Author: Alice Taylor
Publisher: Oxford University Press
Published: 2016
Total Pages: 550
ISBN-13: 0198749201
DOWNLOAD EBOOKThe first full-length study of Scottish royal government in the twelfth and thirteenth centuries, detailing how, when, and where the kings of Scotland started ruling through their own officials, developing their own system of courts, and fundamentally extending their power over their own people.

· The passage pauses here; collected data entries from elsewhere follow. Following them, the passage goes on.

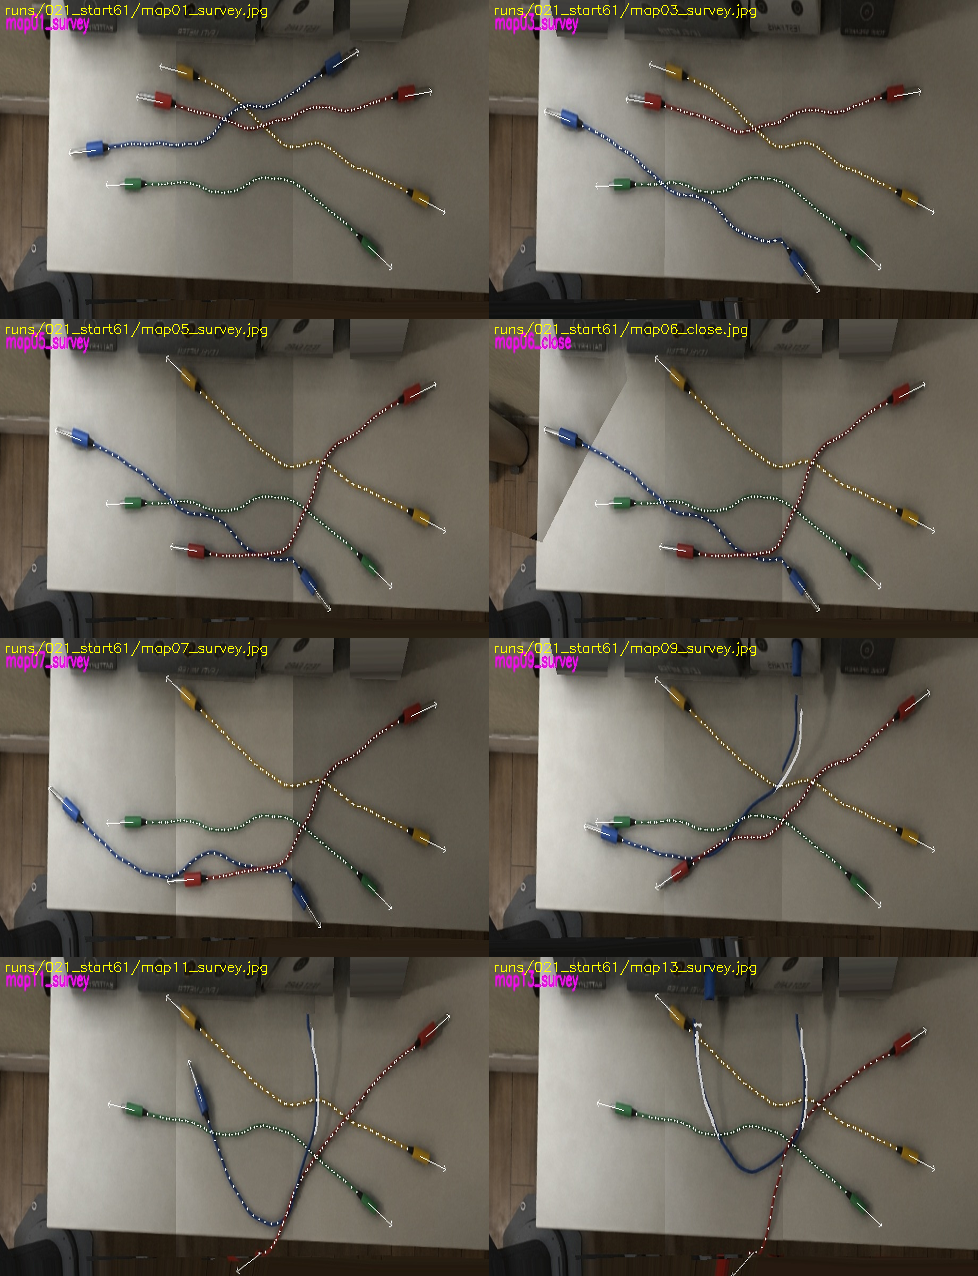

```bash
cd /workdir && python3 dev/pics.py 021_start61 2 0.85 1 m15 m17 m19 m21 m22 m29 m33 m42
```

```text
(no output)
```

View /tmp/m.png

Author: Heikki Pihlajamäki
Publisher: Oxford University Press
Published: 2018-07-04
Total Pages: 1273
ISBN-13: 0191088382
DOWNLOAD EBOOKEuropean law, including both civil law and common law, has gone through several major phases of expansion in the world. European legal history thus also is a history of legal transplants and cultural borrowings, which national legal histories as products of nineteenth-century historicism have until recently largely left unconsidered. The Handbook of European Legal History supplies its readers with an overview of the different phases of European legal history in the light of today's state-of-the-art research, by offering cutting-edge views on research questions currently emerging in international discussions. The Handbook takes a broad approach to its subject matter both nationally and systemically. Unlike traditional European legal histories, which tend to concentrate on "heartlands" of Europe (notably Italy and Germany), the Europe of the Handbook is more versatile and nuanced, taking into consideration the legal developments in Europe's geographical "fringes" such as Scandinavia and Eastern Europe. The Handbook covers all major time periods, from the ancient Greek law to the twenty-first century. Contributors include acknowledged leaders in the field as well as rising talents, representing a wide range of legal systems, methodologies, areas of expertise and research agendas.
Author: Francis Lyall
Publisher: Routledge
Published: 2016-05-05
Total Pages: 326
ISBN-13: 1317166299
DOWNLOAD EBOOKThe interaction of faith and the community is a fundamental of modern society. The first country to adopt Presbyterianism in its national church, Scotland adopted a system of church government, which is now in world-wide use. This book examines the development and current state of Scots law. Drawing on previous material as well as discussing current topical issues, this book makes some comparisons between Scotland and other legal and religious jurisdictions. The study first considers the Church of Scotland, its ’Disruption’ and statutorily recognised reconstitution and then the position of other denominations before assessing the interaction of religion and law and the impact of Human Rights and various discrimination laws within this distinctive Presbyterian country. This unique book will be of interest to both students and lecturers in constitutional and civil law, as well as historians and ecclesiastics.